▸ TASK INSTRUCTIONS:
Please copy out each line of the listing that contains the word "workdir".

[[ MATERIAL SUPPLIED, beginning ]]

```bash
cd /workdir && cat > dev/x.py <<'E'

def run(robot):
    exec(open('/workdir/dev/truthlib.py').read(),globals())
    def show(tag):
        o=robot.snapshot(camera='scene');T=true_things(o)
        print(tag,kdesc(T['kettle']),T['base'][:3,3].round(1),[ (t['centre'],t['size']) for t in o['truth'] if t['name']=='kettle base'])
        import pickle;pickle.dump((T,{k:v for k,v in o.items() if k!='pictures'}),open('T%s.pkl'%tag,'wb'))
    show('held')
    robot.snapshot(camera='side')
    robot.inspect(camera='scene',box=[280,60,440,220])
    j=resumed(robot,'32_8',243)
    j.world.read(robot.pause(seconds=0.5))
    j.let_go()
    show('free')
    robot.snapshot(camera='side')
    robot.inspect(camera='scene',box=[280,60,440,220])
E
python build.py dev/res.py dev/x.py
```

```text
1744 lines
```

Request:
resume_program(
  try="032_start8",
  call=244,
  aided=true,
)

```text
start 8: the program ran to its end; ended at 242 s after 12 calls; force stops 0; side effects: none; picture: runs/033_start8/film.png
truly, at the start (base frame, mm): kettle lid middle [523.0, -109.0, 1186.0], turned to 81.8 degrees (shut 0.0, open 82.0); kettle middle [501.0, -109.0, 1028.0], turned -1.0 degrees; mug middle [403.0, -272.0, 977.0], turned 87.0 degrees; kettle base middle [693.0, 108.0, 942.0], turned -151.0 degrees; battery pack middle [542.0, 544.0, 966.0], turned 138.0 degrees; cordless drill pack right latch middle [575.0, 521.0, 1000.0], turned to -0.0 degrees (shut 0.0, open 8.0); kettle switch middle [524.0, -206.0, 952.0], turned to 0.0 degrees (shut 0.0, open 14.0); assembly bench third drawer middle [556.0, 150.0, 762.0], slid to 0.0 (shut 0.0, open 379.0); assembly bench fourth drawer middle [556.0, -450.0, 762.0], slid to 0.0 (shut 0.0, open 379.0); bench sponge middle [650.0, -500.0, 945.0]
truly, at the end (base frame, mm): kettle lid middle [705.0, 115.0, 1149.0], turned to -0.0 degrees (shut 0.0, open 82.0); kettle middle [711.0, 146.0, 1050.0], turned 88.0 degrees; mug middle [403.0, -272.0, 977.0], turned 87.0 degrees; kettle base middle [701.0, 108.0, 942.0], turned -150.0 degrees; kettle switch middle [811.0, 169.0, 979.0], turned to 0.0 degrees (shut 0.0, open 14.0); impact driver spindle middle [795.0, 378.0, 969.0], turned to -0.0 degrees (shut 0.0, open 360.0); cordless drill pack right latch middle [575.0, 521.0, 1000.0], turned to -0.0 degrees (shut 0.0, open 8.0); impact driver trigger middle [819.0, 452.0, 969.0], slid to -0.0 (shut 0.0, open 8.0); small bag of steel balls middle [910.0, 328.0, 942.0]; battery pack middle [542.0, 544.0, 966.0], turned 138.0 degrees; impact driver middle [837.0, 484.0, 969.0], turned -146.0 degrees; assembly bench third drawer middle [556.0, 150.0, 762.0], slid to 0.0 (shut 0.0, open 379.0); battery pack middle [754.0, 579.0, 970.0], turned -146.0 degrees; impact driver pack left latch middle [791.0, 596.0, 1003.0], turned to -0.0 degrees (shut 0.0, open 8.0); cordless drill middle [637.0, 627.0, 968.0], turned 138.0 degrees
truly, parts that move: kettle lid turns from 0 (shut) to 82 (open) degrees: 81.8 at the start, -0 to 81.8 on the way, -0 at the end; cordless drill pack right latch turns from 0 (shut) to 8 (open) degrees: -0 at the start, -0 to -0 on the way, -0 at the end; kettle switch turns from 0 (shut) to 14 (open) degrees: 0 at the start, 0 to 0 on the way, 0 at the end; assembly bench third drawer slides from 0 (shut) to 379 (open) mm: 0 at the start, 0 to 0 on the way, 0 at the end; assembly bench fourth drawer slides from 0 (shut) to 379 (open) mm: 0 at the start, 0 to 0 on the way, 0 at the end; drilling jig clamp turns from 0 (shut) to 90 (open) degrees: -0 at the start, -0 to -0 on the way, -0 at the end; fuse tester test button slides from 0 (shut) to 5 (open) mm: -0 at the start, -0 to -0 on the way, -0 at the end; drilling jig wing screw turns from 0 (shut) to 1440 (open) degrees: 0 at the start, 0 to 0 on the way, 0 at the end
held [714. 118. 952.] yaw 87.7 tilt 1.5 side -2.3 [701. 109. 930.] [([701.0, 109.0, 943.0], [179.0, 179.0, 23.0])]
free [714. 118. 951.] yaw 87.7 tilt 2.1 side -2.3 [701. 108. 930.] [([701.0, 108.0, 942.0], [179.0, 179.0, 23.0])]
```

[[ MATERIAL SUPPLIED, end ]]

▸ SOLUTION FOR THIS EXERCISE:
cd /workdir && cat > dev/x.py <<'E'
    exec(open('/workdir/dev/truthlib.py').read(),globals())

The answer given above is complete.